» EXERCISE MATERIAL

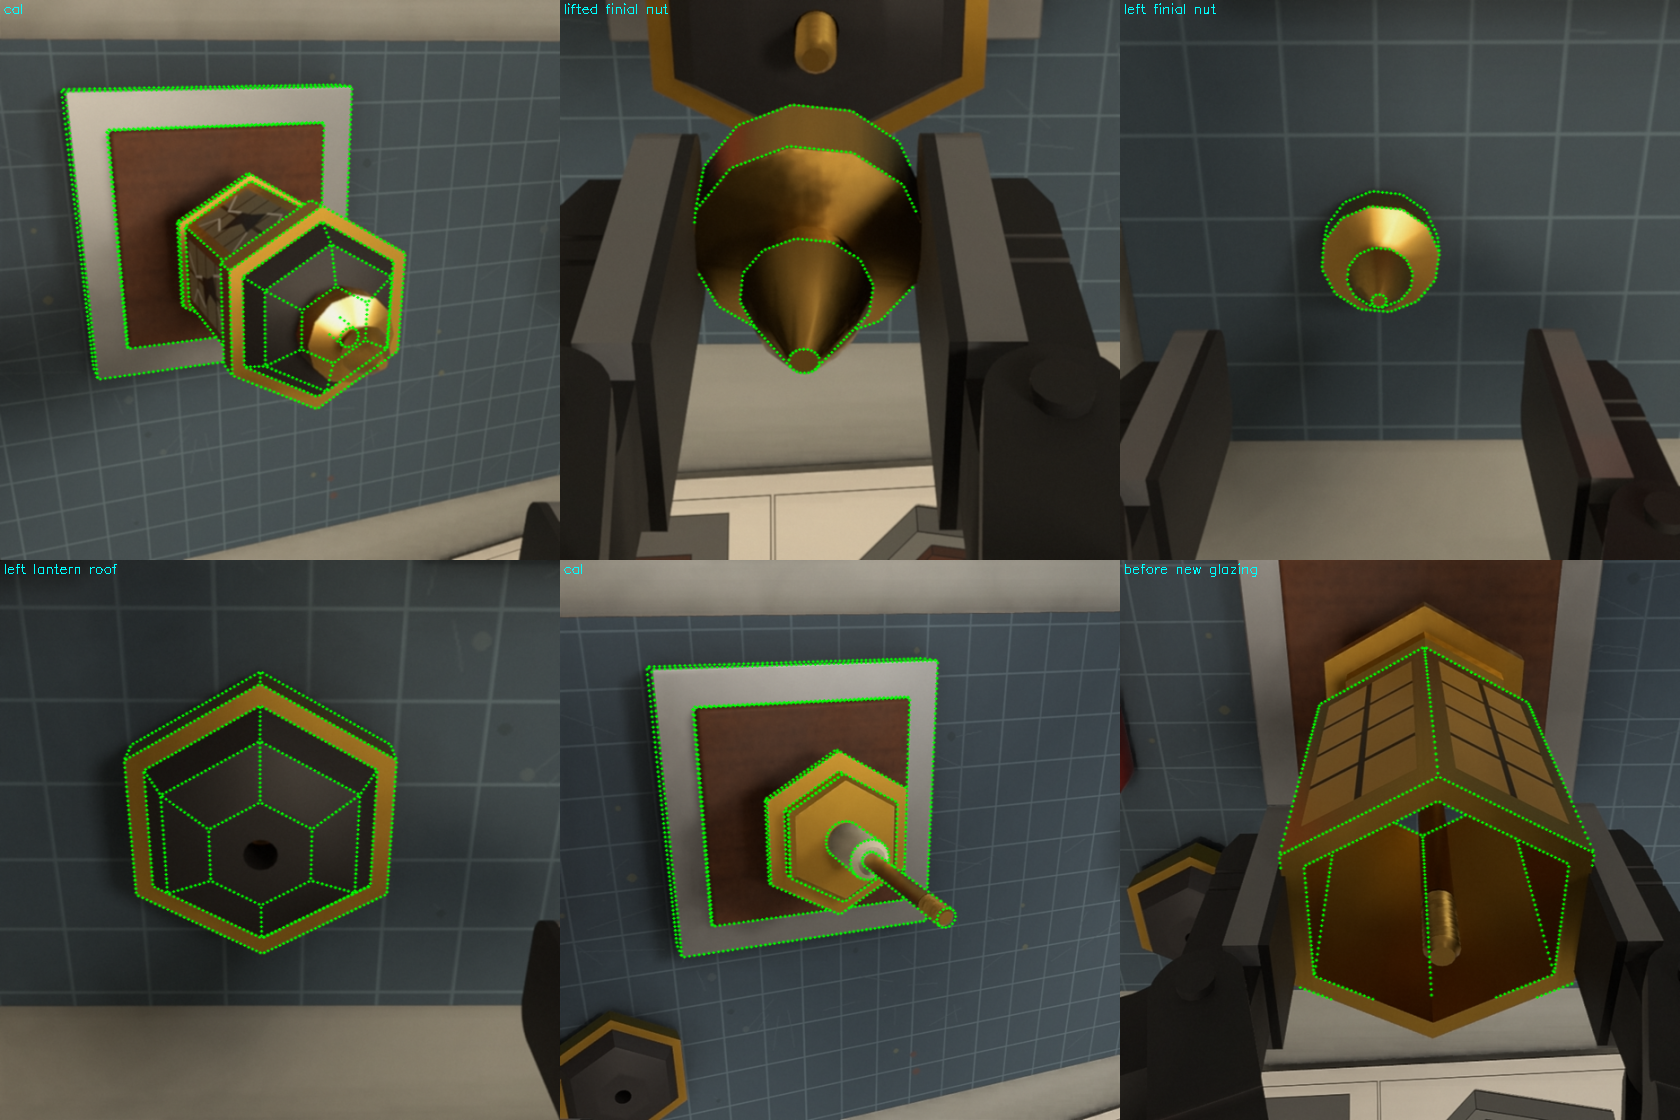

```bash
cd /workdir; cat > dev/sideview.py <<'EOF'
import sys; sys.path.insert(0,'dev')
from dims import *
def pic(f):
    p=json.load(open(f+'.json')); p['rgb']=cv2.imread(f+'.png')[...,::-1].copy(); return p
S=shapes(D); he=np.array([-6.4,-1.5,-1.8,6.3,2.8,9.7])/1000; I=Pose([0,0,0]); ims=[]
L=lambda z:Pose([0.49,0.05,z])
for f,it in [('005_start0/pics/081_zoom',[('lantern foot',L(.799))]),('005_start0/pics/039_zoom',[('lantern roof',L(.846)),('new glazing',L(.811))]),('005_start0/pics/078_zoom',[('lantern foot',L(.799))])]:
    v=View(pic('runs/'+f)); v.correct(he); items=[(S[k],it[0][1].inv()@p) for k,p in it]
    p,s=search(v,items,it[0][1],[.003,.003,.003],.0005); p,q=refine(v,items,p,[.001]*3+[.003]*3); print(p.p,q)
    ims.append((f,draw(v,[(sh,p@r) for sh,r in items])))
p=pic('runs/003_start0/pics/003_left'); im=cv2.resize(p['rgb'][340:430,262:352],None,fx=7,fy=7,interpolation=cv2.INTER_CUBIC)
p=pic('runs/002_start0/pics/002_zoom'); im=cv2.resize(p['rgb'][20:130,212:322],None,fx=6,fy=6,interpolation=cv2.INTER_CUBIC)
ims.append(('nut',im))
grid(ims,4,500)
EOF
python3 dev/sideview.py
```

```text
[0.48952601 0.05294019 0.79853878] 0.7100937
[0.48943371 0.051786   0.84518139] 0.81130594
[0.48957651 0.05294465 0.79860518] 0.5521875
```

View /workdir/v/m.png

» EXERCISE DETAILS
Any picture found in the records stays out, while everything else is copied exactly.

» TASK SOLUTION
```bash
cd /workdir; cat > dev/sideview.py <<'EOF'
import sys; sys.path.insert(0,'dev')
from dims import *
def pic(f):
    p=json.load(open(f+'.json')); p['rgb']=cv2.imread(f+'.png')[...,::-1].copy(); return p
S=shapes(D); he=np.array([-6.4,-1.5,-1.8,6.3,2.8,9.7])/1000; I=Pose([0,0,0]); ims=[]
L=lambda z:Pose([0.49,0.05,z])
for f,it in [('005_start0/pics/081_zoom',[('lantern foot',L(.799))]),('005_start0/pics/039_zoom',[('lantern roof',L(.846)),('new glazing',L(.811))]),('005_start0/pics/078_zoom',[('lantern foot',L(.799))])]:
    v=View(pic('runs/'+f)); v.correct(he); items=[(S[k],it[0][1].inv()@p) for k,p in it]
    p,s=search(v,items,it[0][1],[.003,.003,.003],.0005); p,q=refine(v,items,p,[.001]*3+[.003]*3); print(p.p,q)
    ims.append((f,draw(v,[(sh,p@r) for sh,r in items])))
p=pic('runs/003_start0/pics/003_left'); im=cv2.resize(p['rgb'][340:430,262:352],None,fx=7,fy=7,interpolation=cv2.INTER_CUBIC)
p=pic('runs/002_start0/pics/002_zoom'); im=cv2.resize(p['rgb'][20:130,212:322],None,fx=6,fy=6,interpolation=cv2.INTER_CUBIC)
ims.append(('nut',im))
grid(ims,4,500)
EOF
python3 dev/sideview.py
```

```text
[0.48952601 0.05294019 0.79853878] 0.7100937
[0.48943371 0.051786   0.84518139] 0.81130594
[0.48957651 0.05294465 0.79860518] 0.5521875
```

View /workdir/v/m.png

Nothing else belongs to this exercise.